Direktur Perkotaan, Perumahan, dan Permukiman Badan Perencanaan Pembangunan Nasional (Bappenas) Tri Dewi Virgiyanti mengungkapkan, akses air minum masyarakat di Indonesia melalui perpipaan masih jauh tertinggal dibanding negara tetangga. Hal itu disampaikan dalam acara Indonesia Housing Forum secara virtual.
"Ke depan akses air minum memang kita dorong per-pipa-an yang lebih besar. Sayangnya Indonesia memang untuk akses per-pipa-an capaian kita baru 20%. Kalau dibandingkan dengan Vietnam, Filipina mereka sudah 40%, Malaysia 95%, Singapura udah lewat 100%," kata Virgi, sapaan akrabnya, Kamis (14/10/2021).

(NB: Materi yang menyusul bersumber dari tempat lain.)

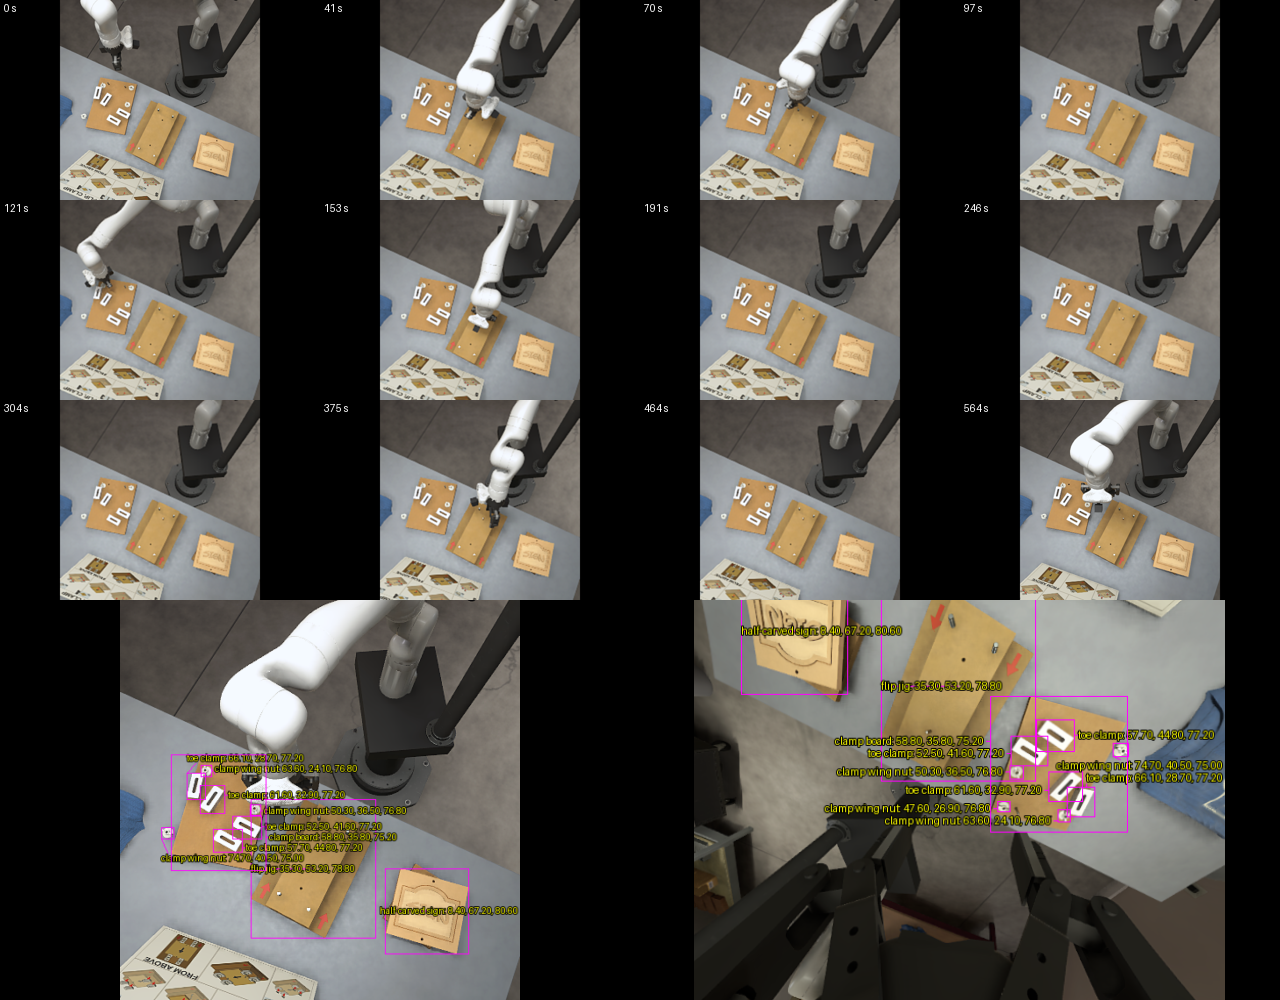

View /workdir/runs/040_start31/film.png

Dia mengatakan, negara-negara tersebut sudah memiliki kualitas air yang sangat baik. Bahkan, kata dia, kualitas air di sana sudah dapat langsung diminum dari keran.
SCROLL TO CONTINUE WITH CONTENT
"Indonesia masih jauh, itu pun baru air minum layak. Jadi memang kita tertinggal dan kita masih menggunakan air tanah. Air tanah di Jawa mungkin berlimpah tapi di Kalimantan ada beberapa yang sangat terbatas," ujarnya.
Penyediaan air ini disebut juga berhubungan dengan rumah layak huni. Setidaknya ada empat indikator hingga rumah bisa disebut sebagai layak huni yaitu kecukupan luas rumah dengan standar 7,2 meter persegi per orang, ketahanan bangunan dilihat dari bahan bangunan, kemudian akses air minum dan sanitasi.
Penggunaan air tanah pun ke depan akan dibatasi karena memiliki dampak kepada lingkungan hingga memberikan potensi bencana alam seperti banjir. "Kita akan membatasi air tanah, UU SDA ada. Kita akan coba PP mengenai air minum yang sedang kami revisi mudah-mudahan akan memperkuat dari hal tersebut," sambungnya.
Sementara itu di sisi sanitasi, dia mengatakan, pembatasan air tanah juga penting agar tanah tidak terkontaminasi oleh sanitasi yang menggunakan septi tank. "Jadi penggunaan air tanah tentu saja tidak berkelanjutan, belum terkontaminasi dari sumber-sumber lain termasuk septi tank kita sendiri. Jadi sanitasi kita penting tidak mengotori sumber air dan lingkungan sekitarnya," pungkasnya.